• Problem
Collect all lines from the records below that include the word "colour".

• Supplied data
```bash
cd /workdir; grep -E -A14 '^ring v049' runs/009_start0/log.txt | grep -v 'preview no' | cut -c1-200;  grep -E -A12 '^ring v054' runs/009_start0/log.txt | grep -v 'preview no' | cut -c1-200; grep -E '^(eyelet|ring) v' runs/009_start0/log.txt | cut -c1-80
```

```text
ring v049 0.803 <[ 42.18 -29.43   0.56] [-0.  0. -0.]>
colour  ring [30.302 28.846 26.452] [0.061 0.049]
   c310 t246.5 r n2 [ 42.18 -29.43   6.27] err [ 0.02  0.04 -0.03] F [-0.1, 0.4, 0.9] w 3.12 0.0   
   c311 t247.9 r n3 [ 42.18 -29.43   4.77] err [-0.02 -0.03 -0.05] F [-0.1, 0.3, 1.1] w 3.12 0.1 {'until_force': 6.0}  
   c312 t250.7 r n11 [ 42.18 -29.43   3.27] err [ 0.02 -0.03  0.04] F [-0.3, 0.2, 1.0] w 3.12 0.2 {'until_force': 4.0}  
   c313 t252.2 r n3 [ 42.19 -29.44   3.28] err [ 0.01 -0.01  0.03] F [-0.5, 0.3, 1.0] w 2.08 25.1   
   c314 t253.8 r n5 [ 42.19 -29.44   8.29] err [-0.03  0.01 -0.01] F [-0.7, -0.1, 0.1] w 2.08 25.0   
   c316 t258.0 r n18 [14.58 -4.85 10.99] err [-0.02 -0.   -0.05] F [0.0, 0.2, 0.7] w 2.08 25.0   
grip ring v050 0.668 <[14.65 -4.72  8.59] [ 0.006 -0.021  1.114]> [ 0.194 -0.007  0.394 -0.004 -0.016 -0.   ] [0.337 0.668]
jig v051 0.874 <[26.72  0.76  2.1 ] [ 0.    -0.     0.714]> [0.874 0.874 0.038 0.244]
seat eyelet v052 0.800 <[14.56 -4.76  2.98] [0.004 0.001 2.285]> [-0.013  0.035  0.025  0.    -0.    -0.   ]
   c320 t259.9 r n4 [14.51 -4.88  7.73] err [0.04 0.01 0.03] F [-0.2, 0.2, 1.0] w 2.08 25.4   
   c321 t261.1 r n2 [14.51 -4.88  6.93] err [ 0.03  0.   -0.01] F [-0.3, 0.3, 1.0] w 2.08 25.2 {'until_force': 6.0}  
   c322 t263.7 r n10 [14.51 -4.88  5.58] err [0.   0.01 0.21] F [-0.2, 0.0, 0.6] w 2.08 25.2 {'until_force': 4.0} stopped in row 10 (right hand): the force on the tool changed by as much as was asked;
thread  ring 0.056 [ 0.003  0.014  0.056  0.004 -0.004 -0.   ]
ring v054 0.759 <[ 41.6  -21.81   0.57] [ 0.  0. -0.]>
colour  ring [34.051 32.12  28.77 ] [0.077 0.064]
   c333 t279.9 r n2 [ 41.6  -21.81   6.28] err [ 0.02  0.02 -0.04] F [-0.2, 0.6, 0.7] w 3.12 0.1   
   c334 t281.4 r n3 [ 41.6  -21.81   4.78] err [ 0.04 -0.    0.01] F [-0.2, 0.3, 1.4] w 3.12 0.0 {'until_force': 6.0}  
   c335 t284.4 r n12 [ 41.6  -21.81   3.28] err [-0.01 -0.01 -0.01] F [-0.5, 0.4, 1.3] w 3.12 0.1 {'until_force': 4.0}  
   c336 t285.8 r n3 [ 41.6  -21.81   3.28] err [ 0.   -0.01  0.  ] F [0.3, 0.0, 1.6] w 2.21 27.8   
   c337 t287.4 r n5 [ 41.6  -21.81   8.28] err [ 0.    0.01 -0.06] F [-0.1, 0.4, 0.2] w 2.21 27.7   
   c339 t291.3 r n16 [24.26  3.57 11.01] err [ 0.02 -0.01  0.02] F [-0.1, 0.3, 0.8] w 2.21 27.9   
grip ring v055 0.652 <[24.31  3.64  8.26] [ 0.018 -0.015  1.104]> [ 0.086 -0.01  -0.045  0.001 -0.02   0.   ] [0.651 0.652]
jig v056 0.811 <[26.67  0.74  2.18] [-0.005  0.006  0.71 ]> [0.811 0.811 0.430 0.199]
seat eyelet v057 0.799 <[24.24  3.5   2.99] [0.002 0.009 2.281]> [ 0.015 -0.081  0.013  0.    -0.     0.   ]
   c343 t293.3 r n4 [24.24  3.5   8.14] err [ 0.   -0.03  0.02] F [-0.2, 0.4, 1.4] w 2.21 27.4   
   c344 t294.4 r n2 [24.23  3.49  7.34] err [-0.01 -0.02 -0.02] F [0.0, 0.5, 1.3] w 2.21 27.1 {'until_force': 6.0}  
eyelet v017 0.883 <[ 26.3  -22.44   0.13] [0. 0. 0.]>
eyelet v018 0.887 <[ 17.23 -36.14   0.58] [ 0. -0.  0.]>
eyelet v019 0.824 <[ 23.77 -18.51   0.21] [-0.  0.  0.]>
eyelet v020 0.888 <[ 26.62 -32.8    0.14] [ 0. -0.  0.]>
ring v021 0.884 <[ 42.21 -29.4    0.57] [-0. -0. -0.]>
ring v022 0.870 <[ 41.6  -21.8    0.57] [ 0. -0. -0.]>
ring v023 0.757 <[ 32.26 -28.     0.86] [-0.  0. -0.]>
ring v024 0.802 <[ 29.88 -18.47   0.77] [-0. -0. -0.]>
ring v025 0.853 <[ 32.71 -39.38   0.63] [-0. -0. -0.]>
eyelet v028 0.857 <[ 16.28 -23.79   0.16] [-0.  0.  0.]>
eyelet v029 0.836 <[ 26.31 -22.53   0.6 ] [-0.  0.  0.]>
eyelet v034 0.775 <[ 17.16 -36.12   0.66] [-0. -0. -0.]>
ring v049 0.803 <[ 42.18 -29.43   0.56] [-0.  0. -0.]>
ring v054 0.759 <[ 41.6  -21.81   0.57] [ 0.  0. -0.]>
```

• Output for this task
colour  ring [30.302 28.846 26.452] [0.061 0.049]
colour  ring [34.051 32.12  28.77 ] [0.077 0.064]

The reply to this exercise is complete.